But if the panels are twisted, then you will not be able to draw a view of that panel on edge. It can't be done this way. There have been lots of "twisted" drafting methods tried in the past to conquer this problem, none of them easy or especially accurate. (I should add that being able to do this sort of drafting really separates the men from the boys and may be a lost art. Draftsmen could wrap panels at all angles, cones intersecting flats and cylinders and then back to cones. I saw a design on Phil Bolger's drawing board a long time ago and not only were his panels not plumb, his section lines weren't either. I suspect he started doing "box boats" just to clear his mind.)

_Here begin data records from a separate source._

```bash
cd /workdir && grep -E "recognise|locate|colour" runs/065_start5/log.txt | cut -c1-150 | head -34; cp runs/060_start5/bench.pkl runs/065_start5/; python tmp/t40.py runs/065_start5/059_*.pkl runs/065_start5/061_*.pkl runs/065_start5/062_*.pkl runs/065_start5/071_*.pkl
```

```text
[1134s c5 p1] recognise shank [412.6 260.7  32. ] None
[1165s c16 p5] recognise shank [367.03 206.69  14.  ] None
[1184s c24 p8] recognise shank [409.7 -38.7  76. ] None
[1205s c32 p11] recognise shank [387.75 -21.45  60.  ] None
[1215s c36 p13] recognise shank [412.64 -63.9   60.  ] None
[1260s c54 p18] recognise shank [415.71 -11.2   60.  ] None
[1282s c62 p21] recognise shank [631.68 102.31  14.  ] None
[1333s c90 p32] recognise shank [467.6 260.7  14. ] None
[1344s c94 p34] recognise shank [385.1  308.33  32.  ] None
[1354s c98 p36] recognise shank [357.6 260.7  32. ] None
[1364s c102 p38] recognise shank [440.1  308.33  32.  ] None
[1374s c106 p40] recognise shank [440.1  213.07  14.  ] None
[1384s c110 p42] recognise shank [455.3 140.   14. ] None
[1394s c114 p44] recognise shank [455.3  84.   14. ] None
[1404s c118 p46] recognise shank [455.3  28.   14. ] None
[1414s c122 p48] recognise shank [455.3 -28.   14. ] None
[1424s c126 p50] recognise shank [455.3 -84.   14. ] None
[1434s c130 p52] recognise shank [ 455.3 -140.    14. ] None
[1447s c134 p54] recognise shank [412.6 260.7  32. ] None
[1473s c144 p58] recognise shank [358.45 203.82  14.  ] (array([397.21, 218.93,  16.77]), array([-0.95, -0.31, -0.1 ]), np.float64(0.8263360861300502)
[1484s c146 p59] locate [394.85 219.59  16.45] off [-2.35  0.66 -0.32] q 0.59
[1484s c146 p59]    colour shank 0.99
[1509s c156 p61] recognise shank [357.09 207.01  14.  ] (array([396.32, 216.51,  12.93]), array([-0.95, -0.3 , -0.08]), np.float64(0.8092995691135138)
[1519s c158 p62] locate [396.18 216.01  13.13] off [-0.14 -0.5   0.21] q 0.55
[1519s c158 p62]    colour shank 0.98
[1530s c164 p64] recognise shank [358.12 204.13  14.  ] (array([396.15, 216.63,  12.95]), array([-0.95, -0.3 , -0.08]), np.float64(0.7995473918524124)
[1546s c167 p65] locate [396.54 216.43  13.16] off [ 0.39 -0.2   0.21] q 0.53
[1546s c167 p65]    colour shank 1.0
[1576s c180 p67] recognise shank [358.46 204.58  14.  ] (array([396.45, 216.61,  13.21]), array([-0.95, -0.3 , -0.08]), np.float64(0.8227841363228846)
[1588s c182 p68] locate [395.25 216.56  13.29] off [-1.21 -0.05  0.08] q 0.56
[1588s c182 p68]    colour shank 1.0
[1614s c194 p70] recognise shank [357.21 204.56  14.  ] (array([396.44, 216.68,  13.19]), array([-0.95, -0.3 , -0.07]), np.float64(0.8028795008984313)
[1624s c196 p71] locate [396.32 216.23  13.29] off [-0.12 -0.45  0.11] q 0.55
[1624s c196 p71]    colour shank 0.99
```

What is done today is to lay out the hull in a digital manner and we will pick this up in the next Bobsboat issue. The technique is so powerful that there is really no need to unwrap even simple side and bottom panels with the above method. Your PC, given the proper spreadsheet, can do it faster and with much greater accuracy.

NEXT TIME...

We'll rerun the bulkhead bevel essay.

Contents


River Runner

RIVER RUNNER, FLOAT BOAT, 15-1/2' X 45" X 100 POUNDS

This was a custom project for a man who wanted a Lowe Paddlejon boat but found they were quite rare, essentially a custom order. The idea of a boat like this is to float mild rivers with a guide in the stern directing with a paddle and a passenger or two up front fishing. You might recall the design I did last year called Ozarkian which is very similar, maybe the father or grandfather of the Lowe design. (I suspect southern Missouri is sort of jonboat heaven, the source of most of them both in spirit and in material. I recall driving the interstate down to Springfield, Mo. about ten years ago and near Lebanon, Mo I passed what seemed to be miles of aluminum jonboats and pontoon boats stored in fields along the highway. Even little children there must know how to weld aluminum.)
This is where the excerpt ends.